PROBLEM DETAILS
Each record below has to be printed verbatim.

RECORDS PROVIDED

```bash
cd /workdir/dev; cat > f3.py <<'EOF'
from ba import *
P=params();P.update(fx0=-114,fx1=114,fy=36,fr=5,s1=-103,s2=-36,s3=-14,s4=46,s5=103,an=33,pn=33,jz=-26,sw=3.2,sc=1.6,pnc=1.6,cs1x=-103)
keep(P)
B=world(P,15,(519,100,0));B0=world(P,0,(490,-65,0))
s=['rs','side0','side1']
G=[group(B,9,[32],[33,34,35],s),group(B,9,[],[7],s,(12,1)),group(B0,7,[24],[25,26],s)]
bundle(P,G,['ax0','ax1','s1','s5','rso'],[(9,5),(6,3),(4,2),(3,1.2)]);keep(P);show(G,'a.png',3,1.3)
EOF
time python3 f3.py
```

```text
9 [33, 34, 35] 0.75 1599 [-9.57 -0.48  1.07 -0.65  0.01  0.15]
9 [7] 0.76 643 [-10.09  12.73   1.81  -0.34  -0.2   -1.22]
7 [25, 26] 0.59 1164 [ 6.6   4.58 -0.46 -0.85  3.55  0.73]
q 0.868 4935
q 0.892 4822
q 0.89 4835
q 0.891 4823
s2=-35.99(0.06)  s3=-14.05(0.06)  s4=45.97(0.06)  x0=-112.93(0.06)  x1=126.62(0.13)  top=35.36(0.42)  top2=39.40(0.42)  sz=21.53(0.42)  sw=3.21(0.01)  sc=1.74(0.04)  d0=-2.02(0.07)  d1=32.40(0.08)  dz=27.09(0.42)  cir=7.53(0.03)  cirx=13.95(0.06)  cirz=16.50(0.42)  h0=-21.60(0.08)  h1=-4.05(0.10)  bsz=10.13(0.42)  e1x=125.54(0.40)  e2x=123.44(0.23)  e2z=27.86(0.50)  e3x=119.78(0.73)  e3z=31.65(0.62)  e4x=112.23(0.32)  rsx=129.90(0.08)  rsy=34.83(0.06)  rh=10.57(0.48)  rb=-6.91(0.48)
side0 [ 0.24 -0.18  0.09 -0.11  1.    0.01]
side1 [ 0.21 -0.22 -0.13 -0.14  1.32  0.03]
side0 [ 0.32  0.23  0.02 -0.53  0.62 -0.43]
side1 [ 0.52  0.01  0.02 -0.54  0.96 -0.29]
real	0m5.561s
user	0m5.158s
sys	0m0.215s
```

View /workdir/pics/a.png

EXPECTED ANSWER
```bash
cd /workdir/dev; cat > f3.py <<'EOF'
from ba import *
P=params();P.update(fx0=-114,fx1=114,fy=36,fr=5,s1=-103,s2=-36,s3=-14,s4=46,s5=103,an=33,pn=33,jz=-26,sw=3.2,sc=1.6,pnc=1.6,cs1x=-103)
keep(P)
B=world(P,15,(519,100,0));B0=world(P,0,(490,-65,0))
s=['rs','side0','side1']
G=[group(B,9,[32],[33,34,35],s),group(B,9,[],[7],s,(12,1)),group(B0,7,[24],[25,26],s)]
bundle(P,G,['ax0','ax1','s1','s5','rso'],[(9,5),(6,3),(4,2),(3,1.2)]);keep(P);show(G,'a.png',3,1.3)
EOF
time python3 f3.py
```

```text
9 [33, 34, 35] 0.75 1599 [-9.57 -0.48  1.07 -0.65  0.01  0.15]
9 [7] 0.76 643 [-10.09  12.73   1.81  -0.34  -0.2   -1.22]
7 [25, 26] 0.59 1164 [ 6.6   4.58 -0.46 -0.85  3.55  0.73]
q 0.868 4935
q 0.892 4822
q 0.89 4835
q 0.891 4823
s2=-35.99(0.06)  s3=-14.05(0.06)  s4=45.97(0.06)  x0=-112.93(0.06)  x1=126.62(0.13)  top=35.36(0.42)  top2=39.40(0.42)  sz=21.53(0.42)  sw=3.21(0.01)  sc=1.74(0.04)  d0=-2.02(0.07)  d1=32.40(0.08)  dz=27.09(0.42)  cir=7.53(0.03)  cirx=13.95(0.06)  cirz=16.50(0.42)  h0=-21.60(0.08)  h1=-4.05(0.10)  bsz=10.13(0.42)  e1x=125.54(0.40)  e2x=123.44(0.23)  e2z=27.86(0.50)  e3x=119.78(0.73)  e3z=31.65(0.62)  e4x=112.23(0.32)  rsx=129.90(0.08)  rsy=34.83(0.06)  rh=10.57(0.48)  rb=-6.91(0.48)
side0 [ 0.24 -0.18  0.09 -0.11  1.    0.01]
side1 [ 0.21 -0.22 -0.13 -0.14  1.32  0.03]
side0 [ 0.32  0.23  0.02 -0.53  0.62 -0.43]
side1 [ 0.52  0.01  0.02 -0.54  0.96 -0.29]
real	0m5.561s
user	0m5.158s
sys	0m0.215s
```

View /workdir/pics/a.png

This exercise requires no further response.